Aangezien appellanten met de alsnog door verweerder genomen beslissing op bezwaar reeds materieel hebben bereikt wat zij maximaal met het onderhavige beroep zouden kunnen bereiken, namelijk een aanpassing van het dagquotum vanaf 1 januari 2005, hebben zij geen procesbelang meer bij een inhoudelijke beslissing op het onderhavige bezwaar.

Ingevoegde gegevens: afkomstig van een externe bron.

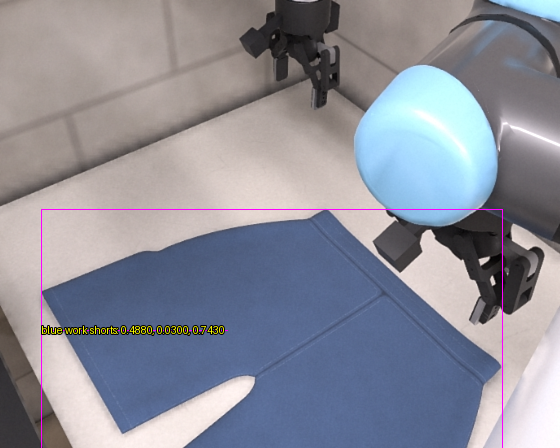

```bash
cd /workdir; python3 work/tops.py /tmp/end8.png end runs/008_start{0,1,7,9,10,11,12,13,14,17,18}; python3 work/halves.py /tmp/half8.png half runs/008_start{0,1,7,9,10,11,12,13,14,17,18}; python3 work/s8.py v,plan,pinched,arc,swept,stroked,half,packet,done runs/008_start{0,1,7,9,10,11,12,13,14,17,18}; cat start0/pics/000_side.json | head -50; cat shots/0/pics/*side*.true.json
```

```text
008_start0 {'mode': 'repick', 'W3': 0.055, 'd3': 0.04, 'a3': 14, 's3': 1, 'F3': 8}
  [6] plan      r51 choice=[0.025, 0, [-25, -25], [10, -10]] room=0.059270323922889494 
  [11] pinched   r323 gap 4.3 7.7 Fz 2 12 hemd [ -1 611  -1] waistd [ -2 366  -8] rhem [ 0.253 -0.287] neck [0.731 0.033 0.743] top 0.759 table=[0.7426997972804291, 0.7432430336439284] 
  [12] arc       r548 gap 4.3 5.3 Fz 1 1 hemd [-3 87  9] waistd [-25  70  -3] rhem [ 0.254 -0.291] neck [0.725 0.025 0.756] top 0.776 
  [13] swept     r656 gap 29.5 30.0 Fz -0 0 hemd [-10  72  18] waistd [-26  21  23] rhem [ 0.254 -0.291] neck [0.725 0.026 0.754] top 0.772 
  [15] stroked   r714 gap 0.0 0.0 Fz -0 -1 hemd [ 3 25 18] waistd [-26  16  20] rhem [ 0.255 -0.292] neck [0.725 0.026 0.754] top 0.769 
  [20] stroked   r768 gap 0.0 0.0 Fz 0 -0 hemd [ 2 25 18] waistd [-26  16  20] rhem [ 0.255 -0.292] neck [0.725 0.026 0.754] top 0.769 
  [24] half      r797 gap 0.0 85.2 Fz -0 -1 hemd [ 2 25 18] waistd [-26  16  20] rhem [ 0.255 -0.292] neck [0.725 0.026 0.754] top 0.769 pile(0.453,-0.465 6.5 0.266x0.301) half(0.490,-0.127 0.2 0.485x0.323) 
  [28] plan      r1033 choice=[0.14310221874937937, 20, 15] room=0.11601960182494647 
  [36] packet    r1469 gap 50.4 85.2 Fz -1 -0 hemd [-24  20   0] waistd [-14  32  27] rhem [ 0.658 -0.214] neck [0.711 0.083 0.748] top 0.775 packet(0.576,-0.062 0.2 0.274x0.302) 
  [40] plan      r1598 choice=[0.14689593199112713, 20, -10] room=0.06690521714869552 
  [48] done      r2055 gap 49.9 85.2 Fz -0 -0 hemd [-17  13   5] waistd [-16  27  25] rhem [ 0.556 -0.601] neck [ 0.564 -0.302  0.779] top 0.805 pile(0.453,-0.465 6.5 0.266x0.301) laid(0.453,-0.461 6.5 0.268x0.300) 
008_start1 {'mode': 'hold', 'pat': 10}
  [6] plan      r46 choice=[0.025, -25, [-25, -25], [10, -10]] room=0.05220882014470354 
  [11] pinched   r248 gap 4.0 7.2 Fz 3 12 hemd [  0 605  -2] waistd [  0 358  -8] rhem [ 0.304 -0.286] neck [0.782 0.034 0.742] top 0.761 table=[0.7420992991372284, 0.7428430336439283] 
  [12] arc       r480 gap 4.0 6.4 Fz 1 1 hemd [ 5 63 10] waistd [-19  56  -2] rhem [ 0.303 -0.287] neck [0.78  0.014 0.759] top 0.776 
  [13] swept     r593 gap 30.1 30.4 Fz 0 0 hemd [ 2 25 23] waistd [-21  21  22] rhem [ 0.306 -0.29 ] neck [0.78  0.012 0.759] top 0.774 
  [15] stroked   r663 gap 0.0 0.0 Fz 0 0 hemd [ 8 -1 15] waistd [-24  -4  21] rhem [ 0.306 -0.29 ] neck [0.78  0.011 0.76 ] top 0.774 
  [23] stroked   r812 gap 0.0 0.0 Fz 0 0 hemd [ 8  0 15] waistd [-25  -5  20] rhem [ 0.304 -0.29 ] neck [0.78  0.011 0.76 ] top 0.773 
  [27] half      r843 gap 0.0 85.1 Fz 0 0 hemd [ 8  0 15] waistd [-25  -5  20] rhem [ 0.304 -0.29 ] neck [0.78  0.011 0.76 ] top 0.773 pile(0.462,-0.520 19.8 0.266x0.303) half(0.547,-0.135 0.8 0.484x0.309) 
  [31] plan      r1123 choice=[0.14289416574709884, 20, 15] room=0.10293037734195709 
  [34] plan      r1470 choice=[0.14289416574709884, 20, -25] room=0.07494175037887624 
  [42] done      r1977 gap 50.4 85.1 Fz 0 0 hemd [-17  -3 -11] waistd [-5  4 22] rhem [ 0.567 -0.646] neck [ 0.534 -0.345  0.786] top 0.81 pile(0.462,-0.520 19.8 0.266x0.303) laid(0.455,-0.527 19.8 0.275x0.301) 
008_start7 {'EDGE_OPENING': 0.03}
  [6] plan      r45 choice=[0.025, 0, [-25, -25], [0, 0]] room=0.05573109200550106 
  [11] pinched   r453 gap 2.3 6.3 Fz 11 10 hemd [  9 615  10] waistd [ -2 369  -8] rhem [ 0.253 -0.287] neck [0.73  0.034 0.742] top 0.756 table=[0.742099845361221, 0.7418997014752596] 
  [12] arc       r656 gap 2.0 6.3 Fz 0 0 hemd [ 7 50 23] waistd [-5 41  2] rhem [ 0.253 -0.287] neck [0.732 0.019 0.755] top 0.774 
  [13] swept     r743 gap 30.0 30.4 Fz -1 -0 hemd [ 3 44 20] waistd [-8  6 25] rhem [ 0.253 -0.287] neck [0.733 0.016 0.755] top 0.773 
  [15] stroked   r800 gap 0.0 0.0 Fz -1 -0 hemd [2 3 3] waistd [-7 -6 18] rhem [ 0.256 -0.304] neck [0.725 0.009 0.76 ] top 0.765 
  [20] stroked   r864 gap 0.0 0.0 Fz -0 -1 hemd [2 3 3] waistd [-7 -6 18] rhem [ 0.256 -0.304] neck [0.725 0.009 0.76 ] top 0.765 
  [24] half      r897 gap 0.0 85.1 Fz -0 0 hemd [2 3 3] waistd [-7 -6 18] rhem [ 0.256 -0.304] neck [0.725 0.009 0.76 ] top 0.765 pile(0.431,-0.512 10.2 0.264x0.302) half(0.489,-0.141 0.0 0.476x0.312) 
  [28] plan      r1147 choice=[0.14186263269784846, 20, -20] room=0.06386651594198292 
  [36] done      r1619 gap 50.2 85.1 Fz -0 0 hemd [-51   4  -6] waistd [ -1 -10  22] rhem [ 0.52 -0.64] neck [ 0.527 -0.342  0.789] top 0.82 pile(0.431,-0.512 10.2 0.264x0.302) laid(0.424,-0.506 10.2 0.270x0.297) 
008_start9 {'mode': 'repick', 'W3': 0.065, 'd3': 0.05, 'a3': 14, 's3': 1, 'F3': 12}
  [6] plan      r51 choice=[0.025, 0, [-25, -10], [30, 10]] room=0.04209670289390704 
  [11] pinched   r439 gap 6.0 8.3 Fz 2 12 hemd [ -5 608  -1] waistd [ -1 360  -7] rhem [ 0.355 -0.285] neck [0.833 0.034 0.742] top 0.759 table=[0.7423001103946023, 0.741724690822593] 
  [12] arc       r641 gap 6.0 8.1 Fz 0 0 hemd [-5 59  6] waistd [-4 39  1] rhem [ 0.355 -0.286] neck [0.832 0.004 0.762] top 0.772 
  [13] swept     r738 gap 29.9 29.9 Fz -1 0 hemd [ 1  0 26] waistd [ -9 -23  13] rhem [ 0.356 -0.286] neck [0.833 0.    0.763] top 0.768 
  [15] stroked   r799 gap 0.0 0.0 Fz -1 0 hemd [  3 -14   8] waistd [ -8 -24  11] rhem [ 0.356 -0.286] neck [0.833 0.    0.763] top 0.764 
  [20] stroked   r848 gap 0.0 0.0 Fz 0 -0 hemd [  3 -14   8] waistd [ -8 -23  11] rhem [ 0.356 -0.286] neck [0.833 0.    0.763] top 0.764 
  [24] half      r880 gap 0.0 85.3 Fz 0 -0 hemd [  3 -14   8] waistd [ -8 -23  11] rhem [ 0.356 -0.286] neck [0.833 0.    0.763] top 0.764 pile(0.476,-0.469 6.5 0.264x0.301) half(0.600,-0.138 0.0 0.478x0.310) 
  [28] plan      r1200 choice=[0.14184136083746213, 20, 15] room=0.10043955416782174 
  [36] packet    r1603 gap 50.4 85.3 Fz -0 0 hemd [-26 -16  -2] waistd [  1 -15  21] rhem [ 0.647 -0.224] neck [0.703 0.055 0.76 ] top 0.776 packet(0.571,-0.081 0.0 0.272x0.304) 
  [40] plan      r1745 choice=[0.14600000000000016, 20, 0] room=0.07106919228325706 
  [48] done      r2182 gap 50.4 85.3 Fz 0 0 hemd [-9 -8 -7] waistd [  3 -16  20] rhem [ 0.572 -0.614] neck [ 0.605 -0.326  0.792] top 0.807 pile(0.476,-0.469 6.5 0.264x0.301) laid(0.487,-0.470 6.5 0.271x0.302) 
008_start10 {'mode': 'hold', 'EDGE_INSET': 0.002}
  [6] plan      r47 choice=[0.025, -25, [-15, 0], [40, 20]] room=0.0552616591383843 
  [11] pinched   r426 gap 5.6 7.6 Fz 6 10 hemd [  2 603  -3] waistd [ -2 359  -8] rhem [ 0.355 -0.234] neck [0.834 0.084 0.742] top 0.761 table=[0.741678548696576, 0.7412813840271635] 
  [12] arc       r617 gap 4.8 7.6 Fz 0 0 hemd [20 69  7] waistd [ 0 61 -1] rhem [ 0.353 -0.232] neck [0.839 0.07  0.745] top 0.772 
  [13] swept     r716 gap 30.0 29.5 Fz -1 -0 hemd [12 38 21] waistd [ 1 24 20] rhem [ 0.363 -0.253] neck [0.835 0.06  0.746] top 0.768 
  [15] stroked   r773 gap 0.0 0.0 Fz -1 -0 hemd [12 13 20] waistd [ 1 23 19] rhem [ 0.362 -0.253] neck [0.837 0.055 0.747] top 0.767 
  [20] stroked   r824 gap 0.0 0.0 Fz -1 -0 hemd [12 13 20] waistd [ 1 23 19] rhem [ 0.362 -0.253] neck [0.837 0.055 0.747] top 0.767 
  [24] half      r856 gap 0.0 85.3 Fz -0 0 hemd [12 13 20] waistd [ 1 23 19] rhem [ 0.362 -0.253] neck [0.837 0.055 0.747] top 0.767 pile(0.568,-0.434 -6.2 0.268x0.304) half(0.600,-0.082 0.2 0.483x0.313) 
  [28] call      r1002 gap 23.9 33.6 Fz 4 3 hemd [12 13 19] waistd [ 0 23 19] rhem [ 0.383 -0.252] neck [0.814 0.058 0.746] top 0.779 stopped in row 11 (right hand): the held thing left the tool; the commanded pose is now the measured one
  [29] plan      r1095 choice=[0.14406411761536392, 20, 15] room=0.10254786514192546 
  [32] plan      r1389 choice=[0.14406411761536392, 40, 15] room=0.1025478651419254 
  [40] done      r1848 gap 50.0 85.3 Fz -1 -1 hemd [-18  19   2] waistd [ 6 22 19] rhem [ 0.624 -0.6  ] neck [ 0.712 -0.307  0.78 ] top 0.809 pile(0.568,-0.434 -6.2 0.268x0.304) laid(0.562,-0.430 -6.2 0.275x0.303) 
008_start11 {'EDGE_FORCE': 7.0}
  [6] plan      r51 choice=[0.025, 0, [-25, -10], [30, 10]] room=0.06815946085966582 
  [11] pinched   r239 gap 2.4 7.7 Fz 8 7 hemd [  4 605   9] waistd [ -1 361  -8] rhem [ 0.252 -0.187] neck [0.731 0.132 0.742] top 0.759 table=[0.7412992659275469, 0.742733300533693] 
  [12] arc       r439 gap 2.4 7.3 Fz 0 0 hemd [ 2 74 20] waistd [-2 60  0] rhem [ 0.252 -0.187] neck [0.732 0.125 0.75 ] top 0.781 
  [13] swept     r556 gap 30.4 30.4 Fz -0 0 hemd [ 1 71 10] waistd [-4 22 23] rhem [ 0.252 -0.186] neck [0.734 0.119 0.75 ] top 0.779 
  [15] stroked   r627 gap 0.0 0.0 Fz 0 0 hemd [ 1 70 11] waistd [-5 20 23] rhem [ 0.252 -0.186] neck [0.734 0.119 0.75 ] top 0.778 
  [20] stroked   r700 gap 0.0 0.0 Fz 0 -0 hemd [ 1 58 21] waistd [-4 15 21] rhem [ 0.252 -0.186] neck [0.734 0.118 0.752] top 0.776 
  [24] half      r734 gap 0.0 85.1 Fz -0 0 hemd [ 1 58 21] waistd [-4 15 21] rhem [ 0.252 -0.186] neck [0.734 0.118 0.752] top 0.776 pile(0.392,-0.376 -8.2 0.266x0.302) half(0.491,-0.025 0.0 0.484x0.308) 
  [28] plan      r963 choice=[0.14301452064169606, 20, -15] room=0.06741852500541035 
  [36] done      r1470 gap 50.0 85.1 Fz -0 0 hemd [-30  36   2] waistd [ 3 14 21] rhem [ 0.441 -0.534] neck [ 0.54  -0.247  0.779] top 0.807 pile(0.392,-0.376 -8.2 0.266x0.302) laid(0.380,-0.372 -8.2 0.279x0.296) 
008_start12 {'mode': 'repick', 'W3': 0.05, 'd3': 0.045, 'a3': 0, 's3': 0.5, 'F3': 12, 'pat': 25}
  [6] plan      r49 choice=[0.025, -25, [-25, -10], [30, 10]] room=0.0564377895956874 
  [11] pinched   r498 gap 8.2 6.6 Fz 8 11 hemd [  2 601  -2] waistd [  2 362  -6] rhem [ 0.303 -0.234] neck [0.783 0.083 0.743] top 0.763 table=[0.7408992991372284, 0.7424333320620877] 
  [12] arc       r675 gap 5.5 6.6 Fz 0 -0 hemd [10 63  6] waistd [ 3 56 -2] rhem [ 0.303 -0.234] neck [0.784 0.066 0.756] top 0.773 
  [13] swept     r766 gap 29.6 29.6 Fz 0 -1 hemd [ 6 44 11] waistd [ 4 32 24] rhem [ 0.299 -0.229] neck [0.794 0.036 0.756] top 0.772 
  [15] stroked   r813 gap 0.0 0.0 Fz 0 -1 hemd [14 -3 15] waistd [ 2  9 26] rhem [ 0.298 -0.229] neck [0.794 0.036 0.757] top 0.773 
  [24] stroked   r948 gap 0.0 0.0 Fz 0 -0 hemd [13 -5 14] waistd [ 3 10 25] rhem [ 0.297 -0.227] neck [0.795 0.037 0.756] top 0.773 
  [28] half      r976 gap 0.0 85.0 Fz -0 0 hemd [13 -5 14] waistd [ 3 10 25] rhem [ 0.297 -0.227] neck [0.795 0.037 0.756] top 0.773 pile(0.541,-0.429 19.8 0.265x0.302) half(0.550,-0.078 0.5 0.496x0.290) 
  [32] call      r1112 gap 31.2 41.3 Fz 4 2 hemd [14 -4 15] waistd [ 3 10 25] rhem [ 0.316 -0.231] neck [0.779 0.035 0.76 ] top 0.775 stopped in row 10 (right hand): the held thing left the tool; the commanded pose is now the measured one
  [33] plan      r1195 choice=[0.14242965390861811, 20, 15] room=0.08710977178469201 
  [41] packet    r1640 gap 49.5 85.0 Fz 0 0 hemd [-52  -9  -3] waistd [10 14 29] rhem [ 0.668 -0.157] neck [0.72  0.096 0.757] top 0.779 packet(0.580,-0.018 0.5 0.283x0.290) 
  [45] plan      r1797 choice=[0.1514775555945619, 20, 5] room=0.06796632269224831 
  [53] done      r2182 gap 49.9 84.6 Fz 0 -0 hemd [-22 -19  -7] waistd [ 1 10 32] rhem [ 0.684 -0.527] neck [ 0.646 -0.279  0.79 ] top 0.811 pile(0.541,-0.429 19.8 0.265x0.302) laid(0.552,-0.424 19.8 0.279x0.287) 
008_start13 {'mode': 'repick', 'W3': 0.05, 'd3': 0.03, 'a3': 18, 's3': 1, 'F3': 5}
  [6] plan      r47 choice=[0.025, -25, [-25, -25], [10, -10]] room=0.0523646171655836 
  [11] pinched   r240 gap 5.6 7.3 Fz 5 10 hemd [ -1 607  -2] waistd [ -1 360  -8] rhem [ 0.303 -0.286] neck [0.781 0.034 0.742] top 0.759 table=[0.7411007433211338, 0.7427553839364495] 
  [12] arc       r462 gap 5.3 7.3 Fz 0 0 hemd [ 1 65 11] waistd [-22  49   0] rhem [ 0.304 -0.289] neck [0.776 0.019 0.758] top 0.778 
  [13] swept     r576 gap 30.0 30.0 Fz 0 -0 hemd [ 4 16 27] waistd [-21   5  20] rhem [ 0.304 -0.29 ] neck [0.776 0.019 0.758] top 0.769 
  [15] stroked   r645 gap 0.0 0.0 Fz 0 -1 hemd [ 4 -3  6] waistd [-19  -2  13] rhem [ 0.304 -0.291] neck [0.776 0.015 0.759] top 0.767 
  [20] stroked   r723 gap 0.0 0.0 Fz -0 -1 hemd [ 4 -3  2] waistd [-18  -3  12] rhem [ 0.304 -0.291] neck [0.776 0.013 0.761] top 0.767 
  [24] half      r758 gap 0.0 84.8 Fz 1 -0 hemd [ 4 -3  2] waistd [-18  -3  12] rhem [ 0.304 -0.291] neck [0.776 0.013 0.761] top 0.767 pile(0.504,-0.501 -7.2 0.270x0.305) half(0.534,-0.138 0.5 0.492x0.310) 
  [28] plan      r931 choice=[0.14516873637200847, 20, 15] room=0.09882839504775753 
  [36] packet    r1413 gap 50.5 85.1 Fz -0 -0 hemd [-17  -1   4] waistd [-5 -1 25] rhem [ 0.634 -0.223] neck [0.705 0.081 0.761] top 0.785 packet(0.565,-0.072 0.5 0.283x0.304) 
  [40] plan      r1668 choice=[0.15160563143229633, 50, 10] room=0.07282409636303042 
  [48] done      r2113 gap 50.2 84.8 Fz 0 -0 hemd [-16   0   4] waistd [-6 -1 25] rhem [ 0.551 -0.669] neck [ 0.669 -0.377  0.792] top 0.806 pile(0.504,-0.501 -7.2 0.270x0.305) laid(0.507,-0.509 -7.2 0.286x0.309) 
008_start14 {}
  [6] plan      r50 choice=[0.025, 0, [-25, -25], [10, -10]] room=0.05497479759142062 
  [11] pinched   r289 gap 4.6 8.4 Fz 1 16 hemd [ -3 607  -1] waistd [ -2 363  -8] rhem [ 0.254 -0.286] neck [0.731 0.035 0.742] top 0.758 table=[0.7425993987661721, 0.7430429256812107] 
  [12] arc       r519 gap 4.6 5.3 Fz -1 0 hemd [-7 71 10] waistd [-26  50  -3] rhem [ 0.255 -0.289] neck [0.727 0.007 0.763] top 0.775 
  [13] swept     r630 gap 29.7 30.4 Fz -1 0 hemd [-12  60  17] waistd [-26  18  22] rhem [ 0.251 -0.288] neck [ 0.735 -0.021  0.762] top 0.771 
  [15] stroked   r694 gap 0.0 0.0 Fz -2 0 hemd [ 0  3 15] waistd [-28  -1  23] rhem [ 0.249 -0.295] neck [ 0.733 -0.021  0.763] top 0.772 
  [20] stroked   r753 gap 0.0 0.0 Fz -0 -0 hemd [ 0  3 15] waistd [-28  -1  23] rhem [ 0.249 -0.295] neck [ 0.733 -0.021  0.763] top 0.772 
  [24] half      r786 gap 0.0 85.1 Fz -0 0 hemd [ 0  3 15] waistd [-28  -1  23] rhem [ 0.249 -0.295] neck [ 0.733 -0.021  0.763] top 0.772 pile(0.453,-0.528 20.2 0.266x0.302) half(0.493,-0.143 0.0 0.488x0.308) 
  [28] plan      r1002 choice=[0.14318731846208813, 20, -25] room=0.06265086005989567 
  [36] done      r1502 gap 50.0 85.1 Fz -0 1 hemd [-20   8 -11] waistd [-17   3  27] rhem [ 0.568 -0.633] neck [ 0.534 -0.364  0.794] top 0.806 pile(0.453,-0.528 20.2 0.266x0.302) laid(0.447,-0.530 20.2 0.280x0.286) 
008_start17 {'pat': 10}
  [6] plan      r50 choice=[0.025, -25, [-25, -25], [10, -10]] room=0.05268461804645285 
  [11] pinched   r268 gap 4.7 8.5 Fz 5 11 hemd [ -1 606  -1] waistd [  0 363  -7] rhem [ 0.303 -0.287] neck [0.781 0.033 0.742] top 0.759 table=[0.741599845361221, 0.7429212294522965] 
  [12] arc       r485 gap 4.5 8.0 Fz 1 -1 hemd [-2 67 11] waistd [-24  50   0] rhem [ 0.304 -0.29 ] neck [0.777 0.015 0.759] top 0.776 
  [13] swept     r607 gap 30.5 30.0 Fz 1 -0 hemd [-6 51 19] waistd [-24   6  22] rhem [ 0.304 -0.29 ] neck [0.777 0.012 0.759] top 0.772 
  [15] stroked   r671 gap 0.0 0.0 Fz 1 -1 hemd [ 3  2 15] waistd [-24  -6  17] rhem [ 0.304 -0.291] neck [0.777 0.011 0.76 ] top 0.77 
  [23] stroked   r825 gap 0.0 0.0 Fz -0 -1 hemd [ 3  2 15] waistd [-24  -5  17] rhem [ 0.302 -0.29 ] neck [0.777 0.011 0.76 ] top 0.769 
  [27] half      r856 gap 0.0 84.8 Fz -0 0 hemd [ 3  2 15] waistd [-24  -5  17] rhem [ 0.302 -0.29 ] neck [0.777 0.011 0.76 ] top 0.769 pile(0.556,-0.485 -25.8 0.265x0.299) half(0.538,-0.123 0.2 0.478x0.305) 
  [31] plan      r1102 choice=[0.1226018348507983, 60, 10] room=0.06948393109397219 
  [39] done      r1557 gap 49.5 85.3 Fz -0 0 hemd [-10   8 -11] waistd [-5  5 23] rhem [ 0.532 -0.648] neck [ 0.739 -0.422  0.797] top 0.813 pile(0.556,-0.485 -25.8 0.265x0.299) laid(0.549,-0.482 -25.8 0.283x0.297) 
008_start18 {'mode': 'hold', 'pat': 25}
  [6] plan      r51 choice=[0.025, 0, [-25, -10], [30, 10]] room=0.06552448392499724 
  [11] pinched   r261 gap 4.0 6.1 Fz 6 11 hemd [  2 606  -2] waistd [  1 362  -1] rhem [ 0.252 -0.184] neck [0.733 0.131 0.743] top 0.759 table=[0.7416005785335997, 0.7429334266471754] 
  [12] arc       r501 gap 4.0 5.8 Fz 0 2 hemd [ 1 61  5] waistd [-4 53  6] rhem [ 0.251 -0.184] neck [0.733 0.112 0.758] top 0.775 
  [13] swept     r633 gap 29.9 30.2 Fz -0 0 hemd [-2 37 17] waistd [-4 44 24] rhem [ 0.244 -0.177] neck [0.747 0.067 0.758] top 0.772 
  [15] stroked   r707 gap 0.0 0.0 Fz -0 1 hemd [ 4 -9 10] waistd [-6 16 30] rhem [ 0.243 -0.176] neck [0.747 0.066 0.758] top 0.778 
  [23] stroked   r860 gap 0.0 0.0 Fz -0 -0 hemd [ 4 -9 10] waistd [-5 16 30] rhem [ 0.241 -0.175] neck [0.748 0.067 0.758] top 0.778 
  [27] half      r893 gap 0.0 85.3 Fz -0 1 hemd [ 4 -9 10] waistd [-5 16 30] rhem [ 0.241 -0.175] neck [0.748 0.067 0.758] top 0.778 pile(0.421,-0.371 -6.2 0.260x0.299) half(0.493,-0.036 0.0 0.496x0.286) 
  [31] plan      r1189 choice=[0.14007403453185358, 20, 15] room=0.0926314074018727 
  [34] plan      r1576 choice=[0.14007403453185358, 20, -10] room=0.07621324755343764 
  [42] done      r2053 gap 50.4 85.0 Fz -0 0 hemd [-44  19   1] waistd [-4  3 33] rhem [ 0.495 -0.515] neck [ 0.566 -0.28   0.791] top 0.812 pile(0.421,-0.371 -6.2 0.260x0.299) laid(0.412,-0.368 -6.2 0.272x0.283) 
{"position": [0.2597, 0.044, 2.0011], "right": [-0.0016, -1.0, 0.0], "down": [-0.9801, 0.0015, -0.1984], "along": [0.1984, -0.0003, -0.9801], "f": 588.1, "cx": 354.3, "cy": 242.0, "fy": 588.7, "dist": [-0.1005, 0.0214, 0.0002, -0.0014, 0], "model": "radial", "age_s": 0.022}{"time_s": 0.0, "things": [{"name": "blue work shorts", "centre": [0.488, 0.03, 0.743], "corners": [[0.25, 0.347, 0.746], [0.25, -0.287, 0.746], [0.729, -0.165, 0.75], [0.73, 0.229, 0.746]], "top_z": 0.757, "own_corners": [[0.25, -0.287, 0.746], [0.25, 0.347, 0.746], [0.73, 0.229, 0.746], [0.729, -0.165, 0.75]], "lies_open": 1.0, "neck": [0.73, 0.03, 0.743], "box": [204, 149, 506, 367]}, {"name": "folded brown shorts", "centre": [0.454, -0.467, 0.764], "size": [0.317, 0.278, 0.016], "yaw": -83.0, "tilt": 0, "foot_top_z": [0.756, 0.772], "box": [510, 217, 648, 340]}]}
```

2.6 Het beroep is gegrond.
Het College ziet aanleiding verweerder op de voet van artikel 8:75 Awb te veroordelen in de door appellanten in verband met de behandeling van het beroep gemaakte proceskosten, die met inachtneming van het Besluit proceskosten bestuursrecht worden bepaald op € 322,- (1 punt voor het beroepschrift, 1 punt voor het verschijnen van de gemachtigde ter zitting en een wegingsfactor van 0,5).